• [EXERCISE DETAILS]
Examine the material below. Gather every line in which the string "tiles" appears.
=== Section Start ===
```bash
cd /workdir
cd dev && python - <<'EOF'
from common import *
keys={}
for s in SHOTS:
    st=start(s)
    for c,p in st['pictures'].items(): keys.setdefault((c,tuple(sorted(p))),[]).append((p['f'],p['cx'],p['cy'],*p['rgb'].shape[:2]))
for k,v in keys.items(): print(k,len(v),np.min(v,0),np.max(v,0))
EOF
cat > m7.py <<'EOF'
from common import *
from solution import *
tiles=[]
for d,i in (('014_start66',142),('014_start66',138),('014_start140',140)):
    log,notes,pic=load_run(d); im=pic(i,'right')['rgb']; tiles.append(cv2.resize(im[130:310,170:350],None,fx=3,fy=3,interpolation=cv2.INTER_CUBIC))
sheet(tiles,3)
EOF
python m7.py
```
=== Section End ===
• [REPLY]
tiles=[]
    log,notes,pic=load_run(d); im=pic(i,'right')['rgb']; tiles.append(cv2.resize(im[130:310,170:350],None,fx=3,fy=3,interpolation=cv2.INTER_CUBIC))
sheet(tiles,3)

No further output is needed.